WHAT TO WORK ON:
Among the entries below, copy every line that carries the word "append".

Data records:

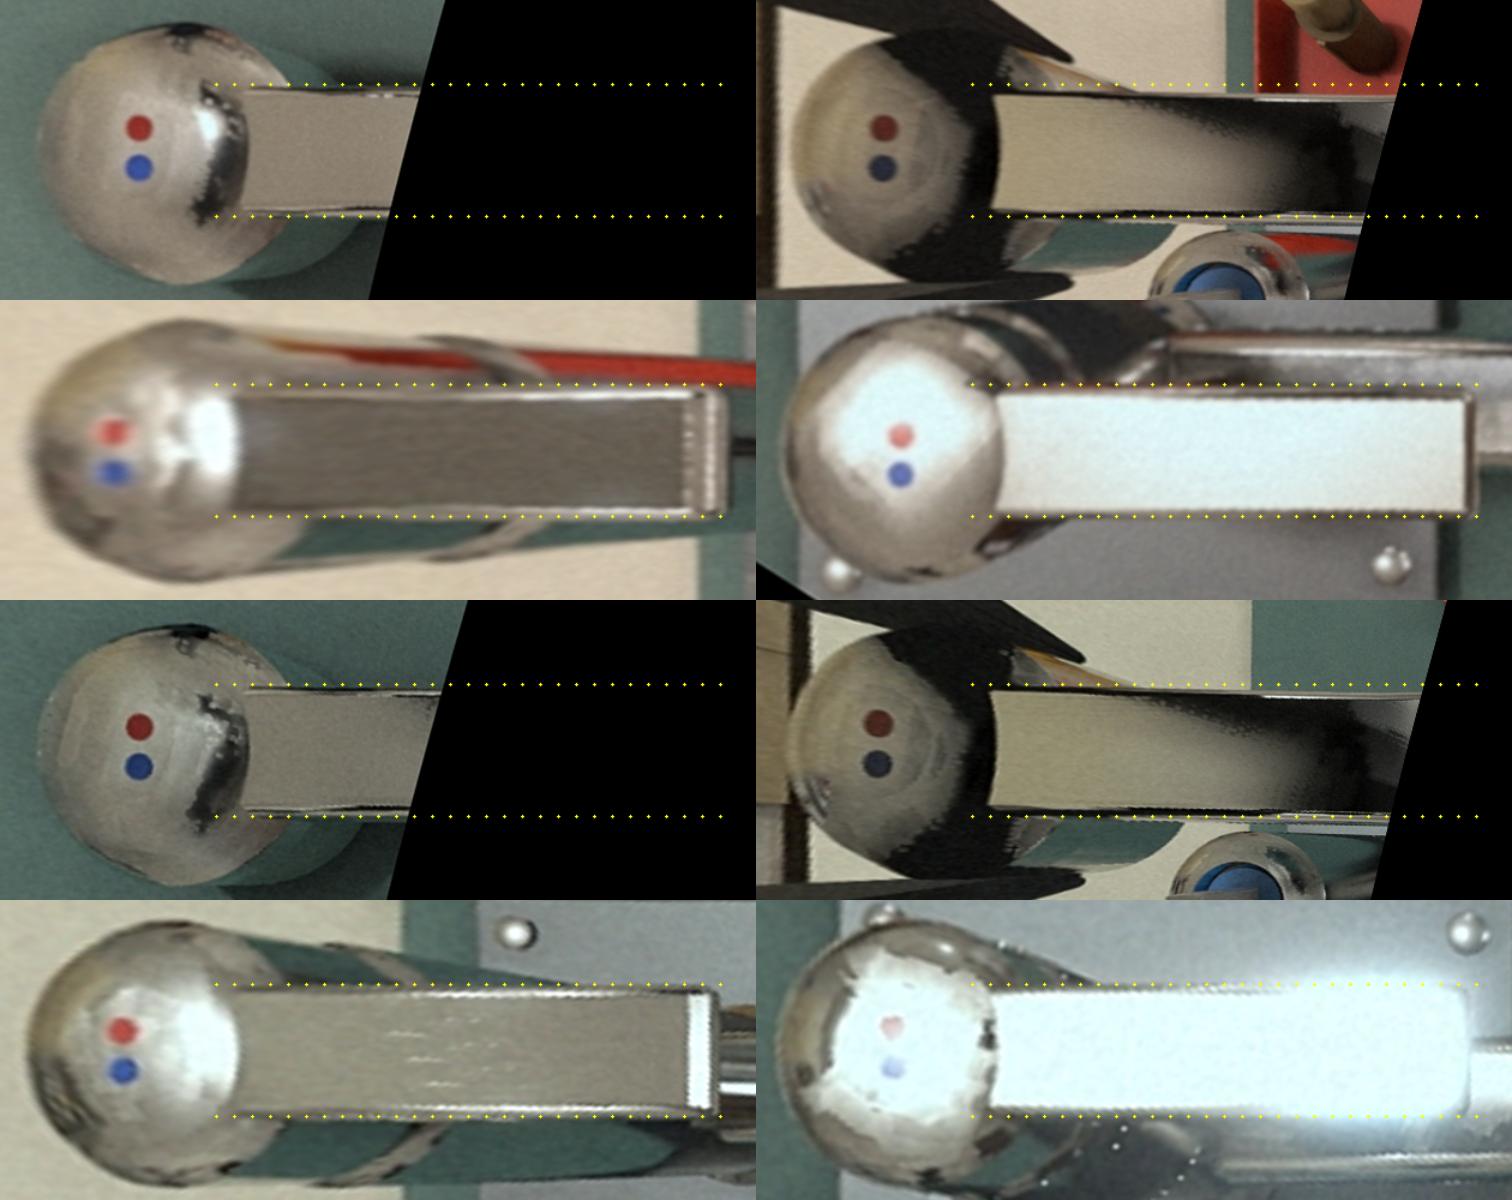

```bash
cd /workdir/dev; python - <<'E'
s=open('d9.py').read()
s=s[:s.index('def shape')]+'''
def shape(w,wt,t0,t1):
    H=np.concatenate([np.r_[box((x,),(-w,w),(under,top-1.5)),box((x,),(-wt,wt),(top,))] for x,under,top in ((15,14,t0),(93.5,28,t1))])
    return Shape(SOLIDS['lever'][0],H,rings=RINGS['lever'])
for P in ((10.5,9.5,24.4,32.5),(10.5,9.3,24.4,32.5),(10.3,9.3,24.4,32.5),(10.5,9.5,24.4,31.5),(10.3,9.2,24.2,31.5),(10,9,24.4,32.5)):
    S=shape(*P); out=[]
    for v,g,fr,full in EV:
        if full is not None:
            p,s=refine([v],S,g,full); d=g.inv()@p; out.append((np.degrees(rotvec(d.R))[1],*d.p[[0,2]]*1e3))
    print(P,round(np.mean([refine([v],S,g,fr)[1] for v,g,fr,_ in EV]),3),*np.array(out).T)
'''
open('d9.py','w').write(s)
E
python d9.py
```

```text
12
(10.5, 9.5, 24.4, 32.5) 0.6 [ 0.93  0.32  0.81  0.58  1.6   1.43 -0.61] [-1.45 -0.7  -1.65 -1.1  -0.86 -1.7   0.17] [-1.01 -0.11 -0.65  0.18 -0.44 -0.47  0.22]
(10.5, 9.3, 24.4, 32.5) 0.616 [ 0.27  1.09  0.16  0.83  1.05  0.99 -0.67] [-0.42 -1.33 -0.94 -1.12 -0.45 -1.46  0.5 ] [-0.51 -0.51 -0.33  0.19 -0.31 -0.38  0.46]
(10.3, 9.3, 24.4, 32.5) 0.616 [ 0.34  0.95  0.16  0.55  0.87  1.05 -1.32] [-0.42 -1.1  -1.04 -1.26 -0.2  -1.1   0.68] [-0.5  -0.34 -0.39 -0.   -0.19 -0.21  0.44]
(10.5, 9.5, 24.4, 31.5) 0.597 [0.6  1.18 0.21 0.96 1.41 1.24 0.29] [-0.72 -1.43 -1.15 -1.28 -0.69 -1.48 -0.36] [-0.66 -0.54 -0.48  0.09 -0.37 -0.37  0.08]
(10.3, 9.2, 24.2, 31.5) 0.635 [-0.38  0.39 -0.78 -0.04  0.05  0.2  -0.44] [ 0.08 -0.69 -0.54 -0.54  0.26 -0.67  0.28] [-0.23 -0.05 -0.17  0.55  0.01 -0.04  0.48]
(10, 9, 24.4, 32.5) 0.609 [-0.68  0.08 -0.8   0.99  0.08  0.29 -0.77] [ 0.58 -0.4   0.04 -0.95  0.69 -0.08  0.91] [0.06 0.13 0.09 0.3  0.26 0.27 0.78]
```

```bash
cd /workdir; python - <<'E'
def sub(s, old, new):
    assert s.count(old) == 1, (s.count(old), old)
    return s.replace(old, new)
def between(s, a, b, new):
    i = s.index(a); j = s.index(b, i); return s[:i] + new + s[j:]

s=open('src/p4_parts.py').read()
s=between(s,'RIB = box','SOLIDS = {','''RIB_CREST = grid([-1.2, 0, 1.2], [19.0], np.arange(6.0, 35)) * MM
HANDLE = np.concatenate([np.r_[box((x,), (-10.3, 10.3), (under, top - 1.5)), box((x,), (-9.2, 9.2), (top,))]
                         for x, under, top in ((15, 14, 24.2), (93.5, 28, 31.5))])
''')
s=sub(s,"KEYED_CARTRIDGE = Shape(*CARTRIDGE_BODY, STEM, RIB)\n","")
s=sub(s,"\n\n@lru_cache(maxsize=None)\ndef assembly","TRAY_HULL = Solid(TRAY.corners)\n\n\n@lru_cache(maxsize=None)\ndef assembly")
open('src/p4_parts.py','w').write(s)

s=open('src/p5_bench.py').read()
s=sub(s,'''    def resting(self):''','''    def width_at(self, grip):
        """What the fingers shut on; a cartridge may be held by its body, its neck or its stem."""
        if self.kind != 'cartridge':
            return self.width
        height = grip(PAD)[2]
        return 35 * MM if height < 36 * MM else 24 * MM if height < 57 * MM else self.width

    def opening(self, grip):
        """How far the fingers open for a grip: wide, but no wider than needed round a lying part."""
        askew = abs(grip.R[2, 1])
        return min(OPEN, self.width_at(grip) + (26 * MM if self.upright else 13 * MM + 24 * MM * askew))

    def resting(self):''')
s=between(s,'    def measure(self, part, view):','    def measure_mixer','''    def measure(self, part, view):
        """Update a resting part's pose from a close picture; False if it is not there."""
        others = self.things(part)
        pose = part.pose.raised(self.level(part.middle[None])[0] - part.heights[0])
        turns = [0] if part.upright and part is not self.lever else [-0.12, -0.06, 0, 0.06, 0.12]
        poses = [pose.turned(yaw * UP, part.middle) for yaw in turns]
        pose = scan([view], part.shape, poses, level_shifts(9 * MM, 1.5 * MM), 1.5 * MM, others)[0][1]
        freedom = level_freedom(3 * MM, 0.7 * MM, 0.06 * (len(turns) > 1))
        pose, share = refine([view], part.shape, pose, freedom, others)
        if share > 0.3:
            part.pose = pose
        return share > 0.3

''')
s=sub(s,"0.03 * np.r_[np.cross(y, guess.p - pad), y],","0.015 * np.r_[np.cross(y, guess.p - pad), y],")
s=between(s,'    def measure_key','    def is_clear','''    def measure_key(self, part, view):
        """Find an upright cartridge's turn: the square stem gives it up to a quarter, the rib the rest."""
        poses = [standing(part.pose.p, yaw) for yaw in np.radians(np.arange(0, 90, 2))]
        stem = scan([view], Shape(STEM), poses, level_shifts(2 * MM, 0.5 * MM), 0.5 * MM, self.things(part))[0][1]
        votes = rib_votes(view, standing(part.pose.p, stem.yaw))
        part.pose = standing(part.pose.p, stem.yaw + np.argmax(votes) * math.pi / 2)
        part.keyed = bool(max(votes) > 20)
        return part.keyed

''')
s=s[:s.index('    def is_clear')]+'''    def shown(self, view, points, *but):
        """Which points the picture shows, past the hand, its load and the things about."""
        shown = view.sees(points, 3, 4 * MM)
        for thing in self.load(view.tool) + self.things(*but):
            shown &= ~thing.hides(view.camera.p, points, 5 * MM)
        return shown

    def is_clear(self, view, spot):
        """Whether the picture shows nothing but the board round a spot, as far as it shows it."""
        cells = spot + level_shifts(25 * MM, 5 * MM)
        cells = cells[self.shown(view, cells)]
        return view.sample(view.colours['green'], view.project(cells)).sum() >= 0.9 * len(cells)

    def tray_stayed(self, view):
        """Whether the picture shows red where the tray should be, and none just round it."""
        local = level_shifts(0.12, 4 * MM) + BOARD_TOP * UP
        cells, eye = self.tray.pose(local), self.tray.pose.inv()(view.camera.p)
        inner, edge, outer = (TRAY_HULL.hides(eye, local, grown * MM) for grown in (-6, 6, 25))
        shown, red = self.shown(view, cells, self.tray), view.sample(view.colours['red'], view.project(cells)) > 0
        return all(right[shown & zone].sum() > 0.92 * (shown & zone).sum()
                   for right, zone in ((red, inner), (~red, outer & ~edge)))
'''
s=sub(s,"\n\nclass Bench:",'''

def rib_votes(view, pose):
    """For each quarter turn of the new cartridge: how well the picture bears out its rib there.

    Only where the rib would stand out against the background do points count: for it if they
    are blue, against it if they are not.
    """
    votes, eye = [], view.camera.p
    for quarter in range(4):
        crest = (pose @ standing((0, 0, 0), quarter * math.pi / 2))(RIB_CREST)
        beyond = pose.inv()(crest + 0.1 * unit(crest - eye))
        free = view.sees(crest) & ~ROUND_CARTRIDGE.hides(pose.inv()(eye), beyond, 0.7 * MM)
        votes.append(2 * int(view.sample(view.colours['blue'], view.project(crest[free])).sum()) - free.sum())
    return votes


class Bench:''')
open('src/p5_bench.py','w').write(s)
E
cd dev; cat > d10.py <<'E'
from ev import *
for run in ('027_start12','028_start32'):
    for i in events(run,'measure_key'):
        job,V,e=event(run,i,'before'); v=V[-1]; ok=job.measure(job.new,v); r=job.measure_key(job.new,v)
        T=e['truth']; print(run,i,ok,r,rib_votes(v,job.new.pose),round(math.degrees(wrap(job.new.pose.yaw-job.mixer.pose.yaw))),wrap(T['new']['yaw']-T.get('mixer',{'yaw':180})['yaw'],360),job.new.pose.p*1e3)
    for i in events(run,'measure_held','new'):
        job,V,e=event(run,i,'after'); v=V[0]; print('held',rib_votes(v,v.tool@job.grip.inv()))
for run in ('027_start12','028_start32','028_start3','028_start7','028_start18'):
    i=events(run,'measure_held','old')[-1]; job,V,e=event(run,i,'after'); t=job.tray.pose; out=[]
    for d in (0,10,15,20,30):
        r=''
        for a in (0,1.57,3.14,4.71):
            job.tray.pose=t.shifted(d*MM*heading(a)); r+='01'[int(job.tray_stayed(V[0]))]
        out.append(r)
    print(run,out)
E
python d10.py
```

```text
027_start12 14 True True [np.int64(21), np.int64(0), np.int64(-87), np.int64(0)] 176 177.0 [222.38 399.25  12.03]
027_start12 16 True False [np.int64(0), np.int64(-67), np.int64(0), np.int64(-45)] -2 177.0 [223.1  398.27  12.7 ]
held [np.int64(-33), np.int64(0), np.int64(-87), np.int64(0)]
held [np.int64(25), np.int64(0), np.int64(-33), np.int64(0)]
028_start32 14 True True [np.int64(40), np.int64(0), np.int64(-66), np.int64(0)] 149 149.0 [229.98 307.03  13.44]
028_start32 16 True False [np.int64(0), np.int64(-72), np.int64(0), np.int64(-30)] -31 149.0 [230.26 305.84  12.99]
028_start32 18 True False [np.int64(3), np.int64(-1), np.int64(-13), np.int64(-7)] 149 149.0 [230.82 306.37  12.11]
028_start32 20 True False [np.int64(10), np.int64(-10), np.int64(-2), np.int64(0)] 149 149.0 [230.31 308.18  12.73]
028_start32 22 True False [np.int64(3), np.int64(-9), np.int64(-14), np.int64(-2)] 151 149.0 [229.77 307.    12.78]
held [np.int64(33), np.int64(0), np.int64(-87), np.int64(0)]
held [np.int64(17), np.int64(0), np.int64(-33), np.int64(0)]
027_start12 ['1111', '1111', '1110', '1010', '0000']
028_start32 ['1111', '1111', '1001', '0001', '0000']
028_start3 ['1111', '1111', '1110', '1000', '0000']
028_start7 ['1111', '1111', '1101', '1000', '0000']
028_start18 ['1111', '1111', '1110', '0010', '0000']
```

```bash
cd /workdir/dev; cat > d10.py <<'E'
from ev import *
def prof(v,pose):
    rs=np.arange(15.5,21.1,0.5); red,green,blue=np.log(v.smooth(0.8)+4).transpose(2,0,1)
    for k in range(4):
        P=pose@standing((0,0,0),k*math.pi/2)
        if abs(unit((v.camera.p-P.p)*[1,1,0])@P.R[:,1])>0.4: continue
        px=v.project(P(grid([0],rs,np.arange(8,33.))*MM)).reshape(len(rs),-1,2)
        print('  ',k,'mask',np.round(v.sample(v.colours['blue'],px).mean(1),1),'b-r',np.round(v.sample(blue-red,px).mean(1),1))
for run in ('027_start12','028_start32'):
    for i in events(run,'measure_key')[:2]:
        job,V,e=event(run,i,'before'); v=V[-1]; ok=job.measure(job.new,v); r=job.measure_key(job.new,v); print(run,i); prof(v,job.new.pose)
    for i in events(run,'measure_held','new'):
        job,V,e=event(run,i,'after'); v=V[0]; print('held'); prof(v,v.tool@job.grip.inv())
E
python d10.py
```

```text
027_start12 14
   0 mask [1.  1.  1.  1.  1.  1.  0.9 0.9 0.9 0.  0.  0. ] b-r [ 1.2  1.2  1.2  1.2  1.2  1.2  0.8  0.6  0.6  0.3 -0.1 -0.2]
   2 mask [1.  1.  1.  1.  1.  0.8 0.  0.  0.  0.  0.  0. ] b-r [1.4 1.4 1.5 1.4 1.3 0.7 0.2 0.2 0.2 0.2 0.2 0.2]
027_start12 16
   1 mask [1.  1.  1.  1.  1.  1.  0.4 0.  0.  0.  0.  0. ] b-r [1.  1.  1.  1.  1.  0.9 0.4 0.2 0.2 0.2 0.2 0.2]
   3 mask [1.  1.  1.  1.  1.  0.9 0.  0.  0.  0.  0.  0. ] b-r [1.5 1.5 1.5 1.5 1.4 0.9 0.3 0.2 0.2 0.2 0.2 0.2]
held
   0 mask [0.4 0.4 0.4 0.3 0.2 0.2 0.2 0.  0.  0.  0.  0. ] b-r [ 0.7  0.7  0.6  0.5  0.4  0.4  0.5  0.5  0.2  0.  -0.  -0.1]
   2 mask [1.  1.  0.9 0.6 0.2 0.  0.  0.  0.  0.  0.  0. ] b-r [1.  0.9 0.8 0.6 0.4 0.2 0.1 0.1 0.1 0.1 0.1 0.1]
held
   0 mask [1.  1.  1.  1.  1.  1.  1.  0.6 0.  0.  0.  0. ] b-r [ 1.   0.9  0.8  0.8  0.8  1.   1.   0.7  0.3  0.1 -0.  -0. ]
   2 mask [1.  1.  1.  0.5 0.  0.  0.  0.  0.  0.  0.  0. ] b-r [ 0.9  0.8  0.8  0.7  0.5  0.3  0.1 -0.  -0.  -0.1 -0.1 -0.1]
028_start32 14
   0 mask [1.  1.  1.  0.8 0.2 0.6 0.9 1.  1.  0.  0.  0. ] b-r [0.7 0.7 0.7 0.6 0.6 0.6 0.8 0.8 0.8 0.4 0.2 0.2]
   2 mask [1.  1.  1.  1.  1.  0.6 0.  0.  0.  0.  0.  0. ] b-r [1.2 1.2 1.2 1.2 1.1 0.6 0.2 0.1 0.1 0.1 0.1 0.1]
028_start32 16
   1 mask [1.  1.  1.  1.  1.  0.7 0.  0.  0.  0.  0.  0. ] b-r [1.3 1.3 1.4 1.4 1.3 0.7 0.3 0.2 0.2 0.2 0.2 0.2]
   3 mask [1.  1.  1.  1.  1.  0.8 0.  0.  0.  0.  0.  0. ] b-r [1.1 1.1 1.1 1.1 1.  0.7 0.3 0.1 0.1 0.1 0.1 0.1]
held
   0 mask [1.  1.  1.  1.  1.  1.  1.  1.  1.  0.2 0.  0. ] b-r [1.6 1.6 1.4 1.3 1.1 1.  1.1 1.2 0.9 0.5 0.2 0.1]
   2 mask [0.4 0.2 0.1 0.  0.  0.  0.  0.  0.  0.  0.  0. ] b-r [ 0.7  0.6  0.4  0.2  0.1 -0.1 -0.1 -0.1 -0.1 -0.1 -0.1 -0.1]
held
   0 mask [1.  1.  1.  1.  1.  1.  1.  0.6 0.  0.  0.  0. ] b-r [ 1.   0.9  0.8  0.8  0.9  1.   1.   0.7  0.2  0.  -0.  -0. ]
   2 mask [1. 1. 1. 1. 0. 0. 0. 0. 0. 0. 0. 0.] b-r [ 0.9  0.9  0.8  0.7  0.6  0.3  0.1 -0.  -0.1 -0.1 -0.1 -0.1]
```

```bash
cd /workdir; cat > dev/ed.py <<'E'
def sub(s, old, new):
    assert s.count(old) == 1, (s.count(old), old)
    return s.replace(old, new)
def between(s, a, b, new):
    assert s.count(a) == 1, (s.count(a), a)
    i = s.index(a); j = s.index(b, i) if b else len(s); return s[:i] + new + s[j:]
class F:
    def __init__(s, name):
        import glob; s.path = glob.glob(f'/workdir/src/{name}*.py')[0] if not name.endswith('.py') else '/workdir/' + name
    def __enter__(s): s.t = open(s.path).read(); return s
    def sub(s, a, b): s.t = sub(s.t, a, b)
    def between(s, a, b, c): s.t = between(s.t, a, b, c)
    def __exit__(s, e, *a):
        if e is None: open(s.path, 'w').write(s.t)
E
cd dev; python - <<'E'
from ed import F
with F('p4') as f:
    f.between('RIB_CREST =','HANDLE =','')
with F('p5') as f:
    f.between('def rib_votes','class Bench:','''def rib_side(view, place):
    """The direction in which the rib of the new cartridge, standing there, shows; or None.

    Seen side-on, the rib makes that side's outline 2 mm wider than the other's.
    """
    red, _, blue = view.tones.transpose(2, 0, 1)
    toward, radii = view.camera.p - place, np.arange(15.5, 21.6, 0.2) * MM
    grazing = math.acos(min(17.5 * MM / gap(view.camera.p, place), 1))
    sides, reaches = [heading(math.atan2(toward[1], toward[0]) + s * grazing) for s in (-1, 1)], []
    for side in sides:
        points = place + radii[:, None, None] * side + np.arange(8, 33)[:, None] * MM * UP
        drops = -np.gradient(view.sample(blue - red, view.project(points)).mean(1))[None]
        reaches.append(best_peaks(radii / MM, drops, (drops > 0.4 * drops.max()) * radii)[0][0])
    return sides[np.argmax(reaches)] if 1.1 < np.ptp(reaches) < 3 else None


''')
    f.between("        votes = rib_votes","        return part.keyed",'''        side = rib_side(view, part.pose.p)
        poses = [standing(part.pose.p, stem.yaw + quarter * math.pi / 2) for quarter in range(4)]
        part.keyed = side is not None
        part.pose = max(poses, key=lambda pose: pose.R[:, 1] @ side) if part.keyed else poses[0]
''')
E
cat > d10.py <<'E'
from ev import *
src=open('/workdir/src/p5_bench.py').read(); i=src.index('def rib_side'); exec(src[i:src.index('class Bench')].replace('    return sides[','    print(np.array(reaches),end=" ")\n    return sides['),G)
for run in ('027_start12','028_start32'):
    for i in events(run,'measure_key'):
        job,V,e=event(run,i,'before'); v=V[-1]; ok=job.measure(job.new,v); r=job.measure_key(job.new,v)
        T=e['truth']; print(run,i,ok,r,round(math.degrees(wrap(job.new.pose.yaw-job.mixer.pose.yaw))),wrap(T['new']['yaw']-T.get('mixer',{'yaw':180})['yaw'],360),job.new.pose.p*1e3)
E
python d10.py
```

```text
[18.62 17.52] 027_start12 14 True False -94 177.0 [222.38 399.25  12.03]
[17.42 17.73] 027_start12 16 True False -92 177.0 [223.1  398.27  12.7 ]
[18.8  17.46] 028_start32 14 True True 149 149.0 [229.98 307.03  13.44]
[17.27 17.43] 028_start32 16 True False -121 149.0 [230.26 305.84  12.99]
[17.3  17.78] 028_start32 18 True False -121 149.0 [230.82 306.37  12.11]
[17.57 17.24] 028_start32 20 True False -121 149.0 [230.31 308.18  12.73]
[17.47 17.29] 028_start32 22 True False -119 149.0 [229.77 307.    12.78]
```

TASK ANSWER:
            p,s=refine([v],S,g,full); d=g.inv()@p; out.append((np.degrees(rotvec(d.R))[1],*d.p[[0,2]]*1e3))
        votes.append(2 * int(view.sample(view.colours['blue'], view.project(crest[free])).sum()) - free.sum())
        out.append(r)
        reaches.append(best_peaks(radii / MM, drops, (drops > 0.4 * drops.max()) * radii)[0][0])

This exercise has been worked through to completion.